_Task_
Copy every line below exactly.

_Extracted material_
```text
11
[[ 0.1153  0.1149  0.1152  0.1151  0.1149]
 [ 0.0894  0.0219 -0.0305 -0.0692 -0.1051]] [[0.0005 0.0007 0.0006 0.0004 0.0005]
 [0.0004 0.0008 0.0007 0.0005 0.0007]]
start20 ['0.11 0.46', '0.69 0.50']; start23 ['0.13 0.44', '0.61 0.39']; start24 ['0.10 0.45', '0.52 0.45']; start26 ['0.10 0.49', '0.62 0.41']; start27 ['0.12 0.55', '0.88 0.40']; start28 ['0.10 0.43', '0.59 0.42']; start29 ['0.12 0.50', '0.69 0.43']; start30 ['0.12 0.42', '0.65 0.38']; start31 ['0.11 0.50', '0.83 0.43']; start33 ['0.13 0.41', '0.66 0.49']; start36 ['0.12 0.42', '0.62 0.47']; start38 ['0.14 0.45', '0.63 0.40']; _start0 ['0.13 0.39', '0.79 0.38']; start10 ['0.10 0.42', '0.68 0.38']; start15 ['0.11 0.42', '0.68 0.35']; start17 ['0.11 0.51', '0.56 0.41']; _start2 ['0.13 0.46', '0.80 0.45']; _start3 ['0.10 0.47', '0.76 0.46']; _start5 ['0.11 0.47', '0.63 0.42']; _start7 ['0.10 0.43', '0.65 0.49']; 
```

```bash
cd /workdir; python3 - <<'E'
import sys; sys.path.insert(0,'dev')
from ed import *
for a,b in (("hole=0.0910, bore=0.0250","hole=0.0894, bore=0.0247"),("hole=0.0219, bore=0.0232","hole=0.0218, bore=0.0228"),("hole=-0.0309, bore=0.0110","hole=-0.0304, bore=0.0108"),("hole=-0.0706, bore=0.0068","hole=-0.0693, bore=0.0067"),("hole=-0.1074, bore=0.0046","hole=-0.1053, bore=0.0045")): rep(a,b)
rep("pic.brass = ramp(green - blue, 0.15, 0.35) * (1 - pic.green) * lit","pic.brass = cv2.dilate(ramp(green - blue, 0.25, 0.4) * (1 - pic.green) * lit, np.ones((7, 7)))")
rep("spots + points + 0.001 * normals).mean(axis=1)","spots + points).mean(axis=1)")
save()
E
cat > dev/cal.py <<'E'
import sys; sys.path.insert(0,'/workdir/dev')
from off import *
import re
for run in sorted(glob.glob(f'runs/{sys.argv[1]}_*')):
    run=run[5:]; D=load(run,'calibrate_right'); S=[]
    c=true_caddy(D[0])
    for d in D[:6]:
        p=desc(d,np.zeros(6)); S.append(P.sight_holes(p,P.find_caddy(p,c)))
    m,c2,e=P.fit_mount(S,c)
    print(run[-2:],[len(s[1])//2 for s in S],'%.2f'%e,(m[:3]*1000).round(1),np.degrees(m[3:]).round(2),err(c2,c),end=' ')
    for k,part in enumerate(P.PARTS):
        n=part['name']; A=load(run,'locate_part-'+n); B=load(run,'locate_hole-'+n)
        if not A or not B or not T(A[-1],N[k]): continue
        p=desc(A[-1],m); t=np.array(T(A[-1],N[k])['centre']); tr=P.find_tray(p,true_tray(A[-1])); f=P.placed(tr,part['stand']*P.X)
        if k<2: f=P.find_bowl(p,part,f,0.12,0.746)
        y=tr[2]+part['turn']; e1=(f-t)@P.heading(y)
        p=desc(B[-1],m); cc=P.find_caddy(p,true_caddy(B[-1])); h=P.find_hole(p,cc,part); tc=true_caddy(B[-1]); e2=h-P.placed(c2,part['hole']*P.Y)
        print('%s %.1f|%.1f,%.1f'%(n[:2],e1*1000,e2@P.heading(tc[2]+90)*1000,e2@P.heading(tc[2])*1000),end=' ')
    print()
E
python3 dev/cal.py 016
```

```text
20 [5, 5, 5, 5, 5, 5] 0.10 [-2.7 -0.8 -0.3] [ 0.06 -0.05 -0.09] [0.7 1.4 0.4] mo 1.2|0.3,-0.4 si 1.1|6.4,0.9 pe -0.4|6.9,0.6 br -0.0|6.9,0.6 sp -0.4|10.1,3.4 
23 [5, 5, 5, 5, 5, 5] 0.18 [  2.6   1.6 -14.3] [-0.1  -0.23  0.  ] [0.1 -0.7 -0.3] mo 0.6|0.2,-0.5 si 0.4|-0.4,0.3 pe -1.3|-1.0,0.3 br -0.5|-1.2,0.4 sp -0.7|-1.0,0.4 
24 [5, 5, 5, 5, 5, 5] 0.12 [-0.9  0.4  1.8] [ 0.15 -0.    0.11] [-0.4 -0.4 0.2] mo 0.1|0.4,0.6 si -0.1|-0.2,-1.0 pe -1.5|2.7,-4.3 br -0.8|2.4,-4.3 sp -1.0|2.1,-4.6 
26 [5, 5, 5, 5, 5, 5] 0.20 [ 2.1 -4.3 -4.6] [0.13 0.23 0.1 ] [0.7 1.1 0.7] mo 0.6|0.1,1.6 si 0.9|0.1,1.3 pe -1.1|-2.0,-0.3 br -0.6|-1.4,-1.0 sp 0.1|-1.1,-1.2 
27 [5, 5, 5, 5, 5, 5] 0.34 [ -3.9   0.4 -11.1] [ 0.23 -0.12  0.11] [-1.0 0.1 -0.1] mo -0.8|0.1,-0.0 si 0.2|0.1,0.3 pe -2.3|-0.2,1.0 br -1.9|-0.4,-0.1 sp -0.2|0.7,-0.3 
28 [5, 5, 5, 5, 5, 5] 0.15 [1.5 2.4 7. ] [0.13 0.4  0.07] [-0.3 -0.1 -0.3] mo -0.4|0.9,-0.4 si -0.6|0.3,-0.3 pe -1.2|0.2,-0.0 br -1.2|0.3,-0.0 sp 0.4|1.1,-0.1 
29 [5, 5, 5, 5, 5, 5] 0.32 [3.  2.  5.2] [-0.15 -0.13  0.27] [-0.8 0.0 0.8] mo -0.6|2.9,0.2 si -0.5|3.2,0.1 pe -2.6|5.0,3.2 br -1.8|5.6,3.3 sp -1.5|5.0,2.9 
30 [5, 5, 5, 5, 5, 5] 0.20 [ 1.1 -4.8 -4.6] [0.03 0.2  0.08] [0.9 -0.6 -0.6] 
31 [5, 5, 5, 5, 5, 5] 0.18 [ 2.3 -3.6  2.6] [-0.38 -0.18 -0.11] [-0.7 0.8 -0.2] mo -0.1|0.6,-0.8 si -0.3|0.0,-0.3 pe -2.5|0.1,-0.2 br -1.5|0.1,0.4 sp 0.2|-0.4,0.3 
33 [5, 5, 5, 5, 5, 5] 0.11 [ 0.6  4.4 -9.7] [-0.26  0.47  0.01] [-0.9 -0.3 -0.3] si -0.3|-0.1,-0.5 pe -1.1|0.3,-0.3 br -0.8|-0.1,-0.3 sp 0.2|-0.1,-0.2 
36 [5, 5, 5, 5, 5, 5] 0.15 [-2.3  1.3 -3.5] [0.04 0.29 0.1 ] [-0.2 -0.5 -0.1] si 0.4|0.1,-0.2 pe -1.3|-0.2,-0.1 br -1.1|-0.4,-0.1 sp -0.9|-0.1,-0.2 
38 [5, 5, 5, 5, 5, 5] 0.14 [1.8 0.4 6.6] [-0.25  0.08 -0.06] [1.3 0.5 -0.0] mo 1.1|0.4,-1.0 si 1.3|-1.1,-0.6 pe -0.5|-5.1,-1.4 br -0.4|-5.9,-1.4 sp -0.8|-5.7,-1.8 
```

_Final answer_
```text
11
[[ 0.1153  0.1149  0.1152  0.1151  0.1149]
 [ 0.0894  0.0219 -0.0305 -0.0692 -0.1051]] [[0.0005 0.0007 0.0006 0.0004 0.0005]
 [0.0004 0.0008 0.0007 0.0005 0.0007]]
start20 ['0.11 0.46', '0.69 0.50']; start23 ['0.13 0.44', '0.61 0.39']; start24 ['0.10 0.45', '0.52 0.45']; start26 ['0.10 0.49', '0.62 0.41']; start27 ['0.12 0.55', '0.88 0.40']; start28 ['0.10 0.43', '0.59 0.42']; start29 ['0.12 0.50', '0.69 0.43']; start30 ['0.12 0.42', '0.65 0.38']; start31 ['0.11 0.50', '0.83 0.43']; start33 ['0.13 0.41', '0.66 0.49']; start36 ['0.12 0.42', '0.62 0.47']; start38 ['0.14 0.45', '0.63 0.40']; _start0 ['0.13 0.39', '0.79 0.38']; start10 ['0.10 0.42', '0.68 0.38']; start15 ['0.11 0.42', '0.68 0.35']; start17 ['0.11 0.51', '0.56 0.41']; _start2 ['0.13 0.46', '0.80 0.45']; _start3 ['0.10 0.47', '0.76 0.46']; _start5 ['0.11 0.47', '0.63 0.42']; _start7 ['0.10 0.43', '0.65 0.49']; 
```

```bash
cd /workdir; python3 - <<'E'
import sys; sys.path.insert(0,'dev')
from ed import *
for a,b in (("hole=0.0910, bore=0.0250","hole=0.0894, bore=0.0247"),("hole=0.0219, bore=0.0232","hole=0.0218, bore=0.0228"),("hole=-0.0309, bore=0.0110","hole=-0.0304, bore=0.0108"),("hole=-0.0706, bore=0.0068","hole=-0.0693, bore=0.0067"),("hole=-0.1074, bore=0.0046","hole=-0.1053, bore=0.0045")): rep(a,b)
rep("pic.brass = ramp(green - blue, 0.15, 0.35) * (1 - pic.green) * lit","pic.brass = cv2.dilate(ramp(green - blue, 0.25, 0.4) * (1 - pic.green) * lit, np.ones((7, 7)))")
rep("spots + points + 0.001 * normals).mean(axis=1)","spots + points).mean(axis=1)")
save()
E
cat > dev/cal.py <<'E'
import sys; sys.path.insert(0,'/workdir/dev')
from off import *
import re
for run in sorted(glob.glob(f'runs/{sys.argv[1]}_*')):
    run=run[5:]; D=load(run,'calibrate_right'); S=[]
    c=true_caddy(D[0])
    for d in D[:6]:
        p=desc(d,np.zeros(6)); S.append(P.sight_holes(p,P.find_caddy(p,c)))
    m,c2,e=P.fit_mount(S,c)
    print(run[-2:],[len(s[1])//2 for s in S],'%.2f'%e,(m[:3]*1000).round(1),np.degrees(m[3:]).round(2),err(c2,c),end=' ')
    for k,part in enumerate(P.PARTS):
        n=part['name']; A=load(run,'locate_part-'+n); B=load(run,'locate_hole-'+n)
        if not A or not B or not T(A[-1],N[k]): continue
        p=desc(A[-1],m); t=np.array(T(A[-1],N[k])['centre']); tr=P.find_tray(p,true_tray(A[-1])); f=P.placed(tr,part['stand']*P.X)
        if k<2: f=P.find_bowl(p,part,f,0.12,0.746)
        y=tr[2]+part['turn']; e1=(f-t)@P.heading(y)
        p=desc(B[-1],m); cc=P.find_caddy(p,true_caddy(B[-1])); h=P.find_hole(p,cc,part); tc=true_caddy(B[-1]); e2=h-P.placed(c2,part['hole']*P.Y)
        print('%s %.1f|%.1f,%.1f'%(n[:2],e1*1000,e2@P.heading(tc[2]+90)*1000,e2@P.heading(tc[2])*1000),end=' ')
    print()
E
python3 dev/cal.py 016
```

```text
20 [5, 5, 5, 5, 5, 5] 0.10 [-2.7 -0.8 -0.3] [ 0.06 -0.05 -0.09] [0.7 1.4 0.4] mo 1.2|0.3,-0.4 si 1.1|6.4,0.9 pe -0.4|6.9,0.6 br -0.0|6.9,0.6 sp -0.4|10.1,3.4 
23 [5, 5, 5, 5, 5, 5] 0.18 [  2.6   1.6 -14.3] [-0.1  -0.23  0.  ] [0.1 -0.7 -0.3] mo 0.6|0.2,-0.5 si 0.4|-0.4,0.3 pe -1.3|-1.0,0.3 br -0.5|-1.2,0.4 sp -0.7|-1.0,0.4 
24 [5, 5, 5, 5, 5, 5] 0.12 [-0.9  0.4  1.8] [ 0.15 -0.    0.11] [-0.4 -0.4 0.2] mo 0.1|0.4,0.6 si -0.1|-0.2,-1.0 pe -1.5|2.7,-4.3 br -0.8|2.4,-4.3 sp -1.0|2.1,-4.6 
26 [5, 5, 5, 5, 5, 5] 0.20 [ 2.1 -4.3 -4.6] [0.13 0.23 0.1 ] [0.7 1.1 0.7] mo 0.6|0.1,1.6 si 0.9|0.1,1.3 pe -1.1|-2.0,-0.3 br -0.6|-1.4,-1.0 sp 0.1|-1.1,-1.2 
27 [5, 5, 5, 5, 5, 5] 0.34 [ -3.9   0.4 -11.1] [ 0.23 -0.12  0.11] [-1.0 0.1 -0.1] mo -0.8|0.1,-0.0 si 0.2|0.1,0.3 pe -2.3|-0.2,1.0 br -1.9|-0.4,-0.1 sp -0.2|0.7,-0.3 
28 [5, 5, 5, 5, 5, 5] 0.15 [1.5 2.4 7. ] [0.13 0.4  0.07] [-0.3 -0.1 -0.3] mo -0.4|0.9,-0.4 si -0.6|0.3,-0.3 pe -1.2|0.2,-0.0 br -1.2|0.3,-0.0 sp 0.4|1.1,-0.1 
29 [5, 5, 5, 5, 5, 5] 0.32 [3.  2.  5.2] [-0.15 -0.13  0.27] [-0.8 0.0 0.8] mo -0.6|2.9,0.2 si -0.5|3.2,0.1 pe -2.6|5.0,3.2 br -1.8|5.6,3.3 sp -1.5|5.0,2.9 
30 [5, 5, 5, 5, 5, 5] 0.20 [ 1.1 -4.8 -4.6] [0.03 0.2  0.08] [0.9 -0.6 -0.6] 
31 [5, 5, 5, 5, 5, 5] 0.18 [ 2.3 -3.6  2.6] [-0.38 -0.18 -0.11] [-0.7 0.8 -0.2] mo -0.1|0.6,-0.8 si -0.3|0.0,-0.3 pe -2.5|0.1,-0.2 br -1.5|0.1,0.4 sp 0.2|-0.4,0.3 
33 [5, 5, 5, 5, 5, 5] 0.11 [ 0.6  4.4 -9.7] [-0.26  0.47  0.01] [-0.9 -0.3 -0.3] si -0.3|-0.1,-0.5 pe -1.1|0.3,-0.3 br -0.8|-0.1,-0.3 sp 0.2|-0.1,-0.2 
36 [5, 5, 5, 5, 5, 5] 0.15 [-2.3  1.3 -3.5] [0.04 0.29 0.1 ] [-0.2 -0.5 -0.1] si 0.4|0.1,-0.2 pe -1.3|-0.2,-0.1 br -1.1|-0.4,-0.1 sp -0.9|-0.1,-0.2 
38 [5, 5, 5, 5, 5, 5] 0.14 [1.8 0.4 6.6] [-0.25  0.08 -0.06] [1.3 0.5 -0.0] mo 1.1|0.4,-1.0 si 1.3|-1.1,-0.6 pe -0.5|-5.1,-1.4 br -0.4|-5.9,-1.4 sp -0.8|-5.7,-1.8 
```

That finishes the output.